Irland Sieger im Herzschlag-Nationenpreis-Finale von Barcelona – Deutsche Sechste!
Das irische Team gewinnt das Nationenpreis-Finale und das Ticket für Olympia 2020. Foto: csiobarcelona

Irland Sieger im Herzschlag-Nationenpreis-Finale von Barcelona – Deutsche Sechste!

eingetragen in: Allgemein | 0

Es war an Dramatik kaum zu überbieten: Bis zum letzten Starter, dem belgischen Schlußreiter Gergory Wathelet und Nevados (v. Calvados Z) war völlig offen, wer das Finale des FEI Nationscup in Barcelona gewinnt. Bis zum vorletzten Hindernis sah alles nach einer Titelverteidigung der Belgier aus. Aber nach der dreifachen Kombination auf der Schlußlinie bekam der Schimmel-Hengst plötzlich „Seitenwind“ von rechts und sein Reiter musste eine Volte drehen. Da auch das letzte Hindernis fiel, wurden es insgesamt elf ungewöhnliche Fehlerpunkte. Der Sieg im Nationenpreisfinale 2019 ging an das irische Team, Peter Moloney, Paul O’Shea, Darragh Kenny und Cian O’Connor, mit dem fast Ideal-Ergebnis von einem Zeitfehler.
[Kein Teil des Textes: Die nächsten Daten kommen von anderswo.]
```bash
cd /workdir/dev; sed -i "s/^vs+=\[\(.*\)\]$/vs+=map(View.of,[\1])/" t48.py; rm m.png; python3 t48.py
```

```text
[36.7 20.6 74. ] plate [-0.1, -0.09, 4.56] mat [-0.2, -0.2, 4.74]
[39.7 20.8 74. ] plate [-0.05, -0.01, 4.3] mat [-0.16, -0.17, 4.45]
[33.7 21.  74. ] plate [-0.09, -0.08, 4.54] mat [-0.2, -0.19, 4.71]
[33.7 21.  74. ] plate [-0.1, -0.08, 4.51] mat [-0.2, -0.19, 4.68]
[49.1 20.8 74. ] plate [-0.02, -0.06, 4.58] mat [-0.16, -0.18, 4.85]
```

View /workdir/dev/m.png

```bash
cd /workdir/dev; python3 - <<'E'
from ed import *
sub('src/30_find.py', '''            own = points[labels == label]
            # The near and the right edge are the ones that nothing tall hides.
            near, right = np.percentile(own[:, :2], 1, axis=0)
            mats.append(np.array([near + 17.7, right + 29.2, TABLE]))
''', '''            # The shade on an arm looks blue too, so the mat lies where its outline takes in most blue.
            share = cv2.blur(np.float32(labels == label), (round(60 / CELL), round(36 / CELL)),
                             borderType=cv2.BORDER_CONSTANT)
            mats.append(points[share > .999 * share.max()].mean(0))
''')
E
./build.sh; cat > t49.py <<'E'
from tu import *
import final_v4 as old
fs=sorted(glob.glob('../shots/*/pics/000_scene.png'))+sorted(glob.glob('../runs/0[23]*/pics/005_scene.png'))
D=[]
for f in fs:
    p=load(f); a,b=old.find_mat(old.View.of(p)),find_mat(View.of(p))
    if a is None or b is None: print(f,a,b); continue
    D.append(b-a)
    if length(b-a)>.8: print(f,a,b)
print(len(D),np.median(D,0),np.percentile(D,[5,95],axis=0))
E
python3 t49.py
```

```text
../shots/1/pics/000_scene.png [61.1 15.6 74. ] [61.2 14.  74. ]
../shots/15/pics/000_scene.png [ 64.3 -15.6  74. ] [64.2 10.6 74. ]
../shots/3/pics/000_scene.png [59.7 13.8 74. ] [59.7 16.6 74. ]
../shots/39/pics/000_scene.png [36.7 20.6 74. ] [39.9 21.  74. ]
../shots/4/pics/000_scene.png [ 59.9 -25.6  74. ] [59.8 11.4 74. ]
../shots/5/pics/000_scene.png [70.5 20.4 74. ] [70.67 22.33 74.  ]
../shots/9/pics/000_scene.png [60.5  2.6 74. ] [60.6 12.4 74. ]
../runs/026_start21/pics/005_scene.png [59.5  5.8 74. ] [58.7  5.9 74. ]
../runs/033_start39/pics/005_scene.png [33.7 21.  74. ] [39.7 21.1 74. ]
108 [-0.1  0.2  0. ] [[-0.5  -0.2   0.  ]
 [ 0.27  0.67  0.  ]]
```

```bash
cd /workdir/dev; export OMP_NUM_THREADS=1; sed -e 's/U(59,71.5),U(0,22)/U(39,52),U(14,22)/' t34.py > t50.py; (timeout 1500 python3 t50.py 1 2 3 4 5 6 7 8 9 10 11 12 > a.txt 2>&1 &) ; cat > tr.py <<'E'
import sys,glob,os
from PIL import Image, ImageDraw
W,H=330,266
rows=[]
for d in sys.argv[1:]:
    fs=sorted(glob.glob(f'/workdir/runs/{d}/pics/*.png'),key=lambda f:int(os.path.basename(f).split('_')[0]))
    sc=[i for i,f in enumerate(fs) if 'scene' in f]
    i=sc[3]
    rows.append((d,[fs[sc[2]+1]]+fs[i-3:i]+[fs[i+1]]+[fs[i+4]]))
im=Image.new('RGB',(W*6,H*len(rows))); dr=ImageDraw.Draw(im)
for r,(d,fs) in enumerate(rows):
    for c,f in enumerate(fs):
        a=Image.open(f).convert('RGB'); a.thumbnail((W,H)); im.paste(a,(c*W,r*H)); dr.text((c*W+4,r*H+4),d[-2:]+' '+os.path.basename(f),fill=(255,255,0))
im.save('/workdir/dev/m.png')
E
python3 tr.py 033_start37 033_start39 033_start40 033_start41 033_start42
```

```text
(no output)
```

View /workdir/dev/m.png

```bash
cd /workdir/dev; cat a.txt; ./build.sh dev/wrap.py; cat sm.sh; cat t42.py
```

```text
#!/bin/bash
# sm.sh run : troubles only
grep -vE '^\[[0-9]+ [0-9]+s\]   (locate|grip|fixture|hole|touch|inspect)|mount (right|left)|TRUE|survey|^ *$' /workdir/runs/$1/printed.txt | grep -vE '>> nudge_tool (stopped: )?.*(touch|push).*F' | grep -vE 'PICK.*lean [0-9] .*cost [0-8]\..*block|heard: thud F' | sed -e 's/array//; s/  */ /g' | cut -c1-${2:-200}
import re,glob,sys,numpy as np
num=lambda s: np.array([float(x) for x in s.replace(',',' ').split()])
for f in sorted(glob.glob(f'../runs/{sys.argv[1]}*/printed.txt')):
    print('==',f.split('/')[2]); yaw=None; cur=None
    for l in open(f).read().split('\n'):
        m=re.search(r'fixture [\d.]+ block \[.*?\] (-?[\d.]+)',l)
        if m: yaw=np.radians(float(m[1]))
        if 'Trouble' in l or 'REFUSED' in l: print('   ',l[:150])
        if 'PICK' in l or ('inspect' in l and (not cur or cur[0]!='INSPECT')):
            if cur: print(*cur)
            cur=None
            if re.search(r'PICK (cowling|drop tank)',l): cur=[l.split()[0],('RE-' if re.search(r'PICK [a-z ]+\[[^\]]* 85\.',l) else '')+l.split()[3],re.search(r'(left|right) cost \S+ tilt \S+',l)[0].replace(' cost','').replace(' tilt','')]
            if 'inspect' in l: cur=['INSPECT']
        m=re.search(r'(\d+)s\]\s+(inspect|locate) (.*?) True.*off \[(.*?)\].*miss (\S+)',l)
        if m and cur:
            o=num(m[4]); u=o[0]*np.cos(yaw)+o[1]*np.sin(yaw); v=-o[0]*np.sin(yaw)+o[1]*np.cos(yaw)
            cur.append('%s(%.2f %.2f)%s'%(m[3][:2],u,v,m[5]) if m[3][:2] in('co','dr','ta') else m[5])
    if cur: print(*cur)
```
Mit dem Sieg konnte Irland auch das letzte Olympia-Ticket für Tokio 2020 lösen. Titelverteidiger Belgien musste musste mit Silber Vorlieb nehmen. Auf Platz drei sprangen die Schweden mit insgesamt 12 Strafpunkten. Genauso viele hatten die Italiener und die Franzosen, aber mit den schlechteren Zeiten.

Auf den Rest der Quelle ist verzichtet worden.